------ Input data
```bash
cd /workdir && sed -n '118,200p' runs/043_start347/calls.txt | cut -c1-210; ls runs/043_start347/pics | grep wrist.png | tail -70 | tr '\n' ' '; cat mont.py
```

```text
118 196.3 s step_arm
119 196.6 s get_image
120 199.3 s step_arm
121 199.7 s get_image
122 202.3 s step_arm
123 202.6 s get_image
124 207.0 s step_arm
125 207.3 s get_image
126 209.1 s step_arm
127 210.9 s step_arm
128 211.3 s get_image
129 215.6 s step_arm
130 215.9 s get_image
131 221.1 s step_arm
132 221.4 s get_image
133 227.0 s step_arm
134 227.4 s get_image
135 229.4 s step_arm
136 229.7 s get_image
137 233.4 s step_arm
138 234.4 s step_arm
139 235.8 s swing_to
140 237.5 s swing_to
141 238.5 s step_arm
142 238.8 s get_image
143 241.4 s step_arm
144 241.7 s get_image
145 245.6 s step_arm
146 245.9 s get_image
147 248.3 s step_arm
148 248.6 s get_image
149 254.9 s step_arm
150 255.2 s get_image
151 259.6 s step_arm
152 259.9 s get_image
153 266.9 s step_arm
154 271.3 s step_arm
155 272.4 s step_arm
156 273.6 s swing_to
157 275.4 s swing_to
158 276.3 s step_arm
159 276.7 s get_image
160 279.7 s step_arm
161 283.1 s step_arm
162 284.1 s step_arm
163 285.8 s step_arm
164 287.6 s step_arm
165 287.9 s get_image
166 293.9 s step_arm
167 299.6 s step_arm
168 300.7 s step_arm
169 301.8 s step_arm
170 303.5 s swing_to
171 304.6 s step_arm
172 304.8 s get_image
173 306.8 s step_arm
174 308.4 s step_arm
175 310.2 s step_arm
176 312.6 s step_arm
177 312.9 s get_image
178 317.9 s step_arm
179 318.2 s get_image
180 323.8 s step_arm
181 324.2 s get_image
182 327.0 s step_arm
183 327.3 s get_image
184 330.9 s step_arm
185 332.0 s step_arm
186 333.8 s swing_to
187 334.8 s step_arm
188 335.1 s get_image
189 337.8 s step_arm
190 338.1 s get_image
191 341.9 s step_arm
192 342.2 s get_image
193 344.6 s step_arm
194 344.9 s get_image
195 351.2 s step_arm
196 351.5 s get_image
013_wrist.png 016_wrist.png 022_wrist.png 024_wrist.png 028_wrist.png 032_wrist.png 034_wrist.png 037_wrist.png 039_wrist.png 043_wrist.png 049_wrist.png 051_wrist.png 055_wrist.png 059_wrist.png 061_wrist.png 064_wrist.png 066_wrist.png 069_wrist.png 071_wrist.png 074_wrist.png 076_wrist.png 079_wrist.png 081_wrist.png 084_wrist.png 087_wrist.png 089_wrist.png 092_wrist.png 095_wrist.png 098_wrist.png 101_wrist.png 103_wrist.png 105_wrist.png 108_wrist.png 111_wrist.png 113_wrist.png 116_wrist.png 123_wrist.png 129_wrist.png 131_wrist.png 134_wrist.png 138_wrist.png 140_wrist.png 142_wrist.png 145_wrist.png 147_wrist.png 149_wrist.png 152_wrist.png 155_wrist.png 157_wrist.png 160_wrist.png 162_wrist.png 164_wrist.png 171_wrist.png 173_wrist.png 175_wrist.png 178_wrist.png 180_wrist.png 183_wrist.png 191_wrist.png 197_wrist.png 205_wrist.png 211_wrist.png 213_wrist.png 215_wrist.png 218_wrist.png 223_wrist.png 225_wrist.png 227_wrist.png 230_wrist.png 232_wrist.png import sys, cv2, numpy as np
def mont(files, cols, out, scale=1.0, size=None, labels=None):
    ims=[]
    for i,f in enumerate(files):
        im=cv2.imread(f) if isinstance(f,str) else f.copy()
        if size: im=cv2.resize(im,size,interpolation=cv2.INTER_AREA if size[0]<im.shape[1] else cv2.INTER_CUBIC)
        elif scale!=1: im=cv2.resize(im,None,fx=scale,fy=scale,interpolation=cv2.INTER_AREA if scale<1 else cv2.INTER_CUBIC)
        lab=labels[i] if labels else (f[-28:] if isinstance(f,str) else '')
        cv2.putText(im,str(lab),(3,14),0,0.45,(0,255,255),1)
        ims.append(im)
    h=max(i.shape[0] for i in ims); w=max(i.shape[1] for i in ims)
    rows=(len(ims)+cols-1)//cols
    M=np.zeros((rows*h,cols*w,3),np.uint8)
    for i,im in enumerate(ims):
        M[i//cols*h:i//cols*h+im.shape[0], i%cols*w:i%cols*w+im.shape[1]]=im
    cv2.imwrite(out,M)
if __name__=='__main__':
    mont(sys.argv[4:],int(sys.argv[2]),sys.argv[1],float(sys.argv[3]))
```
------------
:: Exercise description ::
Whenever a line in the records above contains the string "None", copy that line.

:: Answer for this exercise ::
def mont(files, cols, out, scale=1.0, size=None, labels=None):
        elif scale!=1: im=cv2.resize(im,None,fx=scale,fy=scale,interpolation=cv2.INTER_AREA if scale<1 else cv2.INTER_CUBIC)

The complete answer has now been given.